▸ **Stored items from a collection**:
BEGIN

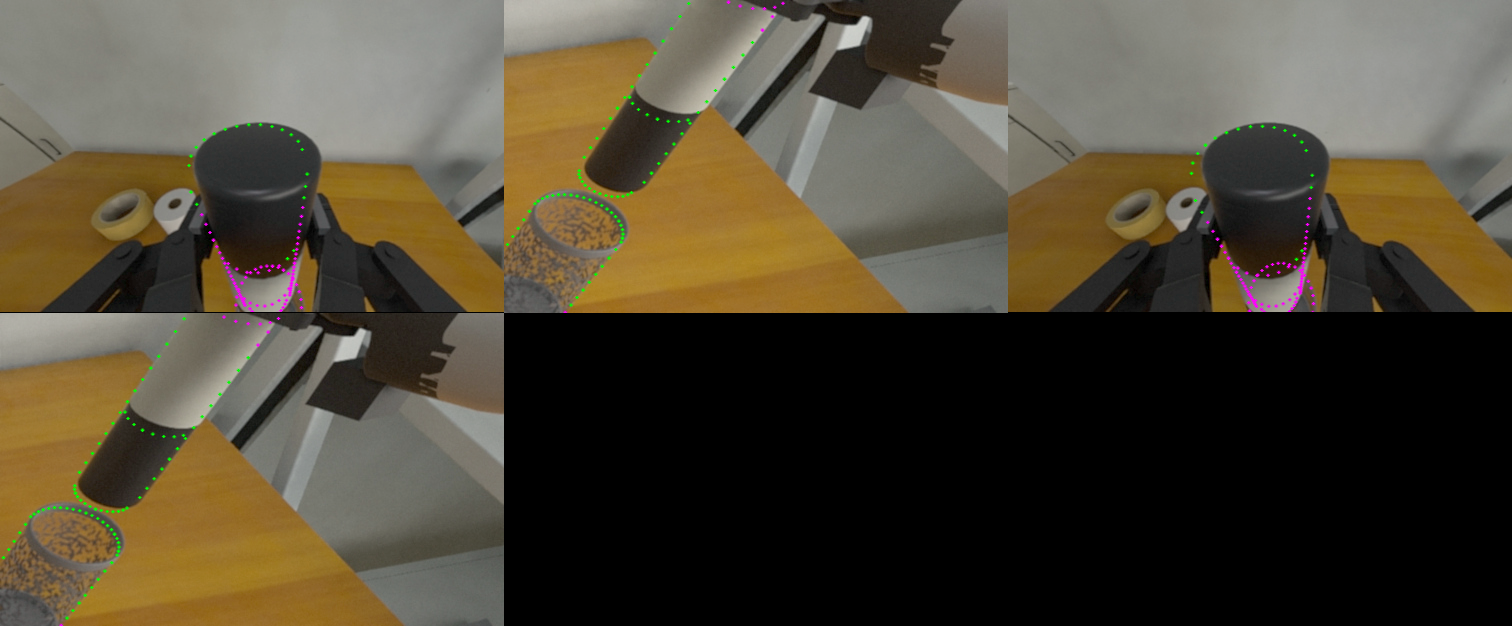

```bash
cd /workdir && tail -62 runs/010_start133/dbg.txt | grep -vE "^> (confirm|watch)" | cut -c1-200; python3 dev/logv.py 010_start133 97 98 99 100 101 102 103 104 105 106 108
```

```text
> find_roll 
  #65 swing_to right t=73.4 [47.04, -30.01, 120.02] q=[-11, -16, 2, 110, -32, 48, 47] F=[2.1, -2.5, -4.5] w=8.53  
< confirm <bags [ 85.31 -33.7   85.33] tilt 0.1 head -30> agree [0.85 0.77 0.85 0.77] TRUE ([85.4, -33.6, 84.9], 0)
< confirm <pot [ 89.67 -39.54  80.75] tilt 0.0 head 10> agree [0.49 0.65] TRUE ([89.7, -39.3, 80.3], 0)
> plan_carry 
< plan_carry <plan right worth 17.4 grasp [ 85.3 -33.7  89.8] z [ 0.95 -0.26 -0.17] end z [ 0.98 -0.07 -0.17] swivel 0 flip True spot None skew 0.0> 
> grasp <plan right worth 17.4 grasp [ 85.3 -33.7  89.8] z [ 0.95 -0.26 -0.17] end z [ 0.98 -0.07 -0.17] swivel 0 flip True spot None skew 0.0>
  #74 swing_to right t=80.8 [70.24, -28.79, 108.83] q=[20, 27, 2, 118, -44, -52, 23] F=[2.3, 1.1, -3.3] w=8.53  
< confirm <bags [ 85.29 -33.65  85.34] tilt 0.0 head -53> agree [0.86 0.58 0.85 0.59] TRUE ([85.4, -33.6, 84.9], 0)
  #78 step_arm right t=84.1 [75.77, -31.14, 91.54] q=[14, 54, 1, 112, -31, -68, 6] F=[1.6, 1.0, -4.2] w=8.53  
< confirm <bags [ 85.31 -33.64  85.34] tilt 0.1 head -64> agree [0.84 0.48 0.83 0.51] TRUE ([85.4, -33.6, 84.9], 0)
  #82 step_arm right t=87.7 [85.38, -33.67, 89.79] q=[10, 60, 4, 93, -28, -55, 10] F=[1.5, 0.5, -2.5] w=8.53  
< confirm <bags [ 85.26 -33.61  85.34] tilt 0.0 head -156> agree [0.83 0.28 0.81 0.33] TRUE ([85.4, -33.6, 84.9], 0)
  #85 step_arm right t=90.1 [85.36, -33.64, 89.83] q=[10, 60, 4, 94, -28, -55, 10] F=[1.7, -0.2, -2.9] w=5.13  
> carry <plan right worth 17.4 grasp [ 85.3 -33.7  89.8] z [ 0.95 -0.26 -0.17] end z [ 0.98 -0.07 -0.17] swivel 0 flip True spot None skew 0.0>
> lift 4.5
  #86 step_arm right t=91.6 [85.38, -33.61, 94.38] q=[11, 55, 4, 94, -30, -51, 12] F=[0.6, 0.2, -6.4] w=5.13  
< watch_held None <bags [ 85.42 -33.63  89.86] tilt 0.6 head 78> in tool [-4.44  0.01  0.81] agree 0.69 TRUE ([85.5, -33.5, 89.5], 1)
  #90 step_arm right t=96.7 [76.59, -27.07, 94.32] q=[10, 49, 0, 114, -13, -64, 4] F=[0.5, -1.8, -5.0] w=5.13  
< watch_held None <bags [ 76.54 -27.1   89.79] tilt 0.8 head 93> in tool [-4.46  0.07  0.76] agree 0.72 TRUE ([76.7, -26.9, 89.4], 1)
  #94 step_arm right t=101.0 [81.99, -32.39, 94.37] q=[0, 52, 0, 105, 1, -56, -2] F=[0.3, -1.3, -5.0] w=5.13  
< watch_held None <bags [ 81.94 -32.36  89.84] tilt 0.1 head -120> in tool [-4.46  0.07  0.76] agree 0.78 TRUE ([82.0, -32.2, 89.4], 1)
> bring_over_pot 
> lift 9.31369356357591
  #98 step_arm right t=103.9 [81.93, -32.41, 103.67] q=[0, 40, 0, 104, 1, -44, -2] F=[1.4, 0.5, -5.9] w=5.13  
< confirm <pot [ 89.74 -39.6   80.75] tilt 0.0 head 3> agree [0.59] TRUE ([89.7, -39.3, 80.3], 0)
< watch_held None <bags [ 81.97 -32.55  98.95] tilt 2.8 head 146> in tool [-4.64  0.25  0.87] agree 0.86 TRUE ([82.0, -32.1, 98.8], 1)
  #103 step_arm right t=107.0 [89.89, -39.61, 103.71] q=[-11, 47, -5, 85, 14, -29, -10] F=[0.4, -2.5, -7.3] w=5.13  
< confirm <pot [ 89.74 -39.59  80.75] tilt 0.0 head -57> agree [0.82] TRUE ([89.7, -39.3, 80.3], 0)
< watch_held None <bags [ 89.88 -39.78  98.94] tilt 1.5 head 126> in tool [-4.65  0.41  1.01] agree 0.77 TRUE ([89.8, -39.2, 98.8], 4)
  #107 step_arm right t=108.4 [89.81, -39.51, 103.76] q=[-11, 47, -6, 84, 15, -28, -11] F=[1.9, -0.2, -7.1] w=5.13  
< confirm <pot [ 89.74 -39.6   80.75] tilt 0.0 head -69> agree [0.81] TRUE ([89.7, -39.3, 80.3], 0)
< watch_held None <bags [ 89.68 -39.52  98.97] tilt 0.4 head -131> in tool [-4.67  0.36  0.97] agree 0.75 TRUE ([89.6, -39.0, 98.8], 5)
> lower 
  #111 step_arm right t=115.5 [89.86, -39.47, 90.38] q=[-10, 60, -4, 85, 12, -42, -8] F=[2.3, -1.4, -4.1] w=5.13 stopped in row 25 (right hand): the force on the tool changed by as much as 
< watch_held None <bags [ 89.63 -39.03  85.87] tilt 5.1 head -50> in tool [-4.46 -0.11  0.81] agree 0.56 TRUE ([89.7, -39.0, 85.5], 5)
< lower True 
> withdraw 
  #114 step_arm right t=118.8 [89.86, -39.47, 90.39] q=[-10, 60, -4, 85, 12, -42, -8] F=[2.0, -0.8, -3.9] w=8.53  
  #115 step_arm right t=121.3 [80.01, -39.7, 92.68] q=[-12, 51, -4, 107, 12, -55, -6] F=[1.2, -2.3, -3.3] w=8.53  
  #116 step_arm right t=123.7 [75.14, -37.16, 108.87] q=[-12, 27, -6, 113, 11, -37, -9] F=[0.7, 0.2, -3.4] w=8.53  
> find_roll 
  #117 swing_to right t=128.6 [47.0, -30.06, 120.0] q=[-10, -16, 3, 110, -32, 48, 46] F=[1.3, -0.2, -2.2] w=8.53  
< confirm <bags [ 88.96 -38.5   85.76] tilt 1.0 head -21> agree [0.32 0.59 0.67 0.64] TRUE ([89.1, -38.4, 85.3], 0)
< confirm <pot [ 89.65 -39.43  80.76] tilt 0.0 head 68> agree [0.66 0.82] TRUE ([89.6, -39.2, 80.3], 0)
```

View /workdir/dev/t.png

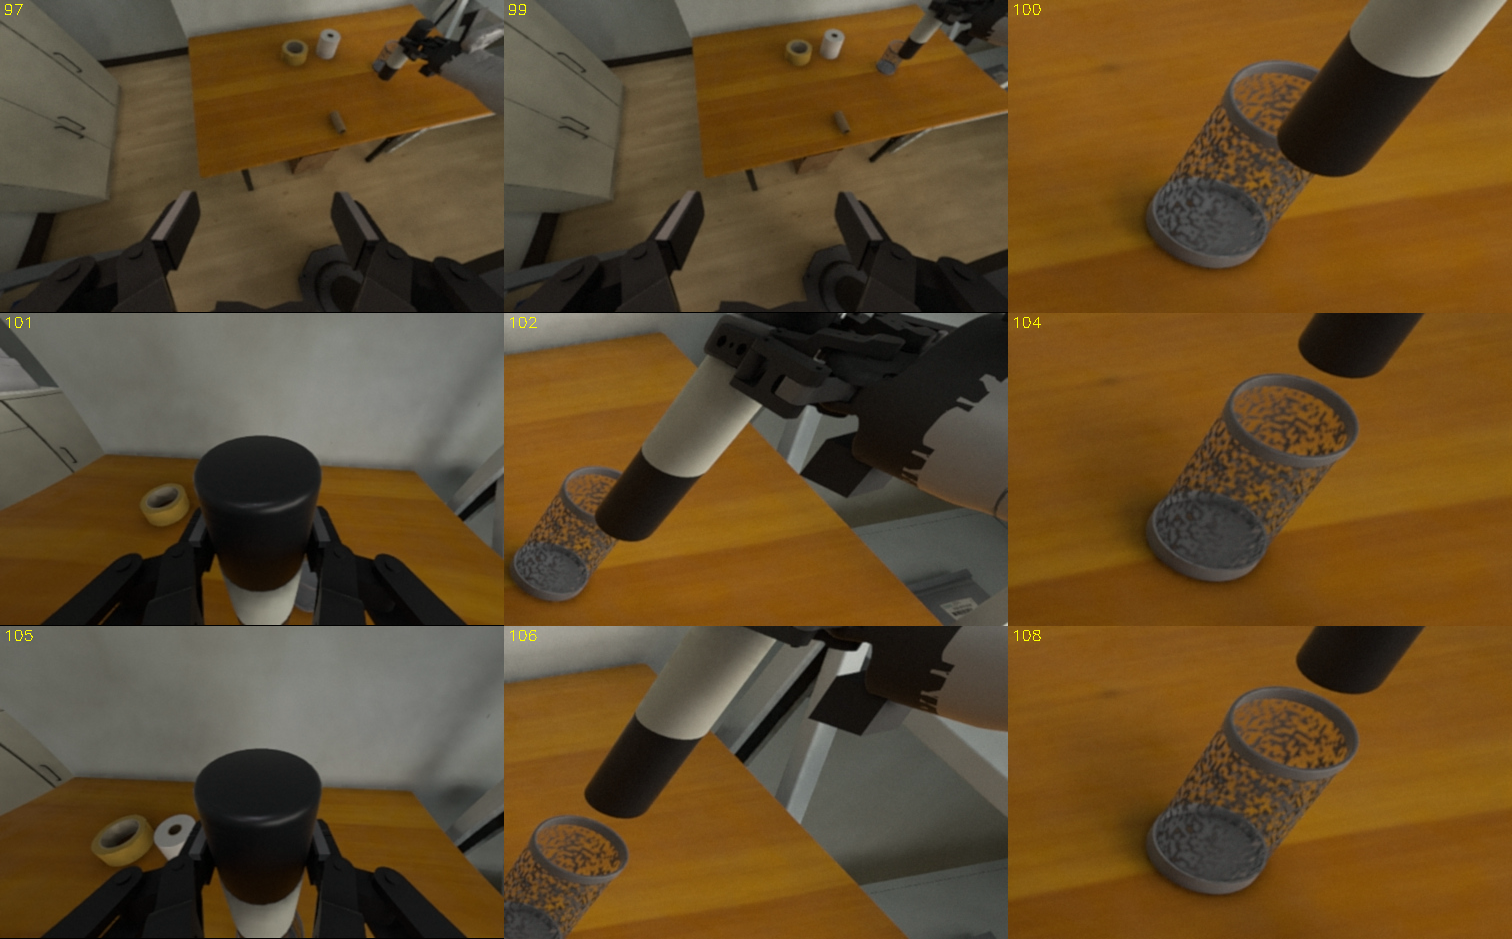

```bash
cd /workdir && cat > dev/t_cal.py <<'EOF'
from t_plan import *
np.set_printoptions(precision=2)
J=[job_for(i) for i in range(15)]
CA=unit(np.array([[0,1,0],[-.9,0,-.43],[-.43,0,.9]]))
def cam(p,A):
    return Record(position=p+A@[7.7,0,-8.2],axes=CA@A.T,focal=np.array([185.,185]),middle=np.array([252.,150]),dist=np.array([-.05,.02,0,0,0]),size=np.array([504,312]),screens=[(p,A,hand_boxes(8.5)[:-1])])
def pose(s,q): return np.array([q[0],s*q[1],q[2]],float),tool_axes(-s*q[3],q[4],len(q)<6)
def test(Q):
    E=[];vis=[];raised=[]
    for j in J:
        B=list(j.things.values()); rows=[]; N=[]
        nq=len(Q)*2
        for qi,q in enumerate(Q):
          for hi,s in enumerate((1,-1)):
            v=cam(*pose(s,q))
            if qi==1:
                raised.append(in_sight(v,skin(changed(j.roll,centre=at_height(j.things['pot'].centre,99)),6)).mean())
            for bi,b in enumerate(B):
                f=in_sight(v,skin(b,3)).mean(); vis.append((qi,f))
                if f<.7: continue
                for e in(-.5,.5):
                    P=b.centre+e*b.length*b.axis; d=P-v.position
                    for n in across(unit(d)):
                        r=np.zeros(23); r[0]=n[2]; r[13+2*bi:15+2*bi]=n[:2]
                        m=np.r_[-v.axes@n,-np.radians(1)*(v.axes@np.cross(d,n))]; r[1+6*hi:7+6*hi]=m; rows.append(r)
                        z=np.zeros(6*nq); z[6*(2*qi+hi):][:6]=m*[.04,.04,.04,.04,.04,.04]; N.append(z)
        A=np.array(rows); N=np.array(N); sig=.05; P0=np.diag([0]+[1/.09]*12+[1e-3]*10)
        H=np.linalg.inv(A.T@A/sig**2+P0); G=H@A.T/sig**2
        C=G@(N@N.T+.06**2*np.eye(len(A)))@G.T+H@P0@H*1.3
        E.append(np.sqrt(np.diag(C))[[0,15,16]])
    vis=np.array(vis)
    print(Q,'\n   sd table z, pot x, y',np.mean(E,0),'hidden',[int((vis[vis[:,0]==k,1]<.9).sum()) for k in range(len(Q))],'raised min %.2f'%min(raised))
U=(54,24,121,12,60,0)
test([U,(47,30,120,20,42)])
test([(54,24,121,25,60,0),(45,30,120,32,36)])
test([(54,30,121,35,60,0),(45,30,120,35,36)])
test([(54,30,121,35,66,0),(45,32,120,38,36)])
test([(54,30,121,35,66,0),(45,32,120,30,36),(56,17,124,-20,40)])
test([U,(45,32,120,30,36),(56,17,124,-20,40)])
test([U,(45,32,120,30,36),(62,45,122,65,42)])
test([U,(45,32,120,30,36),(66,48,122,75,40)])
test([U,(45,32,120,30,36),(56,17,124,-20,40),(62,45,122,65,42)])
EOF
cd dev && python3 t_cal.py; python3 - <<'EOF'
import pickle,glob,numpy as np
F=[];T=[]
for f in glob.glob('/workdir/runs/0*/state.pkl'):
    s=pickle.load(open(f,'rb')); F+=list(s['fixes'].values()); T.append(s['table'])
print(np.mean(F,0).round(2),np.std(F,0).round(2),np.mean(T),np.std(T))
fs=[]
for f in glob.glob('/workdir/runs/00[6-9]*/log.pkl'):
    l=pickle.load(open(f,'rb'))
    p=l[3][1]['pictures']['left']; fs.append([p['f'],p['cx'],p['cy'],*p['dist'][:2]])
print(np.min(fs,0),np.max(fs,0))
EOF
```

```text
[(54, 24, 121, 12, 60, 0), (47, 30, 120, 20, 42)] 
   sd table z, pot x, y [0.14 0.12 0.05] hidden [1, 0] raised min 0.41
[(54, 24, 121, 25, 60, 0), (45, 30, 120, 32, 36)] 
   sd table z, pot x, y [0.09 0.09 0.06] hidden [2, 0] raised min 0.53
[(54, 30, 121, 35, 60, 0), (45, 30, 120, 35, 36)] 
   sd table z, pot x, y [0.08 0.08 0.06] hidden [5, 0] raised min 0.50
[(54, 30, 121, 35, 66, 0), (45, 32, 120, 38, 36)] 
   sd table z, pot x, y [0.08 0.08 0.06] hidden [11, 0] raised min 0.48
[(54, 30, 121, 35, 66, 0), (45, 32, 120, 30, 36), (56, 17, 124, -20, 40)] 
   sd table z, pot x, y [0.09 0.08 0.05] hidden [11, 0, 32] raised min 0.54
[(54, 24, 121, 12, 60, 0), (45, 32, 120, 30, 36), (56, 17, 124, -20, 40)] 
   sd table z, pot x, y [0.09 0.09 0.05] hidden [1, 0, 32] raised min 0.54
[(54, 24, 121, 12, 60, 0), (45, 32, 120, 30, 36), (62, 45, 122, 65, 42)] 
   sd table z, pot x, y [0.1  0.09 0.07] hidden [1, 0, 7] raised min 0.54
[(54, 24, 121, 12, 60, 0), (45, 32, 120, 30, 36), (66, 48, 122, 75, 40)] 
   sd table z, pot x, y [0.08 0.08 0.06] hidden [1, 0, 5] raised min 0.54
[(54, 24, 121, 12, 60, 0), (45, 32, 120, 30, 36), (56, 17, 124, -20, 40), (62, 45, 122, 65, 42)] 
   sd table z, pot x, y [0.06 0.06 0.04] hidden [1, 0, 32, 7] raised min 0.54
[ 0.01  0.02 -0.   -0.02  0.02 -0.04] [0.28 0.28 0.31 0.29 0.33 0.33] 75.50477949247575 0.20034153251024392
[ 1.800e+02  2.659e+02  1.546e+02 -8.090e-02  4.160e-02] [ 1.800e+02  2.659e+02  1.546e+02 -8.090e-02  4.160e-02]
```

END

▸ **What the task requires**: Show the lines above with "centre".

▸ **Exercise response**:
                raised.append(in_sight(v,skin(changed(j.roll,centre=at_height(j.things['pot'].centre,99)),6)).mean())
                    P=b.centre+e*b.length*b.axis; d=P-v.position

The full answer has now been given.